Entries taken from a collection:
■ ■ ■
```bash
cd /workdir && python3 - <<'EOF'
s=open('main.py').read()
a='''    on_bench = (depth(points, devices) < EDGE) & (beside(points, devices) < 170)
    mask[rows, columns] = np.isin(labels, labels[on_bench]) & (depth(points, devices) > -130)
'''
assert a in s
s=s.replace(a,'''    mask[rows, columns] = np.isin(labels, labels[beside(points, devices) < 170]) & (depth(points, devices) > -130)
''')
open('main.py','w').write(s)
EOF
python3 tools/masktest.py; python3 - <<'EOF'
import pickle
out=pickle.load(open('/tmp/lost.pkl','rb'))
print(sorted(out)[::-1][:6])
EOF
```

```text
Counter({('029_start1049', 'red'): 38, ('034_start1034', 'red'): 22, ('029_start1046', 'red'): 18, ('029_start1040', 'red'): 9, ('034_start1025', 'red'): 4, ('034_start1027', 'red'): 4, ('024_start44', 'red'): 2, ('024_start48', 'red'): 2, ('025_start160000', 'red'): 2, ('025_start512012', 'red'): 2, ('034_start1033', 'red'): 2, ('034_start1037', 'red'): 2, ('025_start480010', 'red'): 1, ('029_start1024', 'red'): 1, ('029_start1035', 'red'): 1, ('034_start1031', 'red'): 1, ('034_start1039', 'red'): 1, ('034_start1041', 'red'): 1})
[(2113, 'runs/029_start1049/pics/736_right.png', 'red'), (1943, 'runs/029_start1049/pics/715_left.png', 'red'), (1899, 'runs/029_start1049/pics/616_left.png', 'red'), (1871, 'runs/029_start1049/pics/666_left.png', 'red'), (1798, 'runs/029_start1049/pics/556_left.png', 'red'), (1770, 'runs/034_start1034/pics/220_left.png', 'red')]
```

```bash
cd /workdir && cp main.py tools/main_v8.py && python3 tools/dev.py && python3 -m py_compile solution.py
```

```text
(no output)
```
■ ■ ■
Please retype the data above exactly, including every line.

```bash
cd /workdir && python3 - <<'EOF'
s=open('main.py').read()
a='''    on_bench = (depth(points, devices) < EDGE) & (beside(points, devices) < 170)
    mask[rows, columns] = np.isin(labels, labels[on_bench]) & (depth(points, devices) > -130)
'''
assert a in s
s=s.replace(a,'''    mask[rows, columns] = np.isin(labels, labels[beside(points, devices) < 170]) & (depth(points, devices) > -130)
''')
open('main.py','w').write(s)
EOF
python3 tools/masktest.py; python3 - <<'EOF'
import pickle
out=pickle.load(open('/tmp/lost.pkl','rb'))
print(sorted(out)[::-1][:6])
EOF
```

```text
Counter({('029_start1049', 'red'): 38, ('034_start1034', 'red'): 22, ('029_start1046', 'red'): 18, ('029_start1040', 'red'): 9, ('034_start1025', 'red'): 4, ('034_start1027', 'red'): 4, ('024_start44', 'red'): 2, ('024_start48', 'red'): 2, ('025_start160000', 'red'): 2, ('025_start512012', 'red'): 2, ('034_start1033', 'red'): 2, ('034_start1037', 'red'): 2, ('025_start480010', 'red'): 1, ('029_start1024', 'red'): 1, ('029_start1035', 'red'): 1, ('034_start1031', 'red'): 1, ('034_start1039', 'red'): 1, ('034_start1041', 'red'): 1})
[(2113, 'runs/029_start1049/pics/736_right.png', 'red'), (1943, 'runs/029_start1049/pics/715_left.png', 'red'), (1899, 'runs/029_start1049/pics/616_left.png', 'red'), (1871, 'runs/029_start1049/pics/666_left.png', 'red'), (1798, 'runs/029_start1049/pics/556_left.png', 'red'), (1770, 'runs/034_start1034/pics/220_left.png', 'red')]
```

```bash
cd /workdir && cp main.py tools/main_v8.py && python3 tools/dev.py && python3 -m py_compile solution.py
```

```text
(no output)
```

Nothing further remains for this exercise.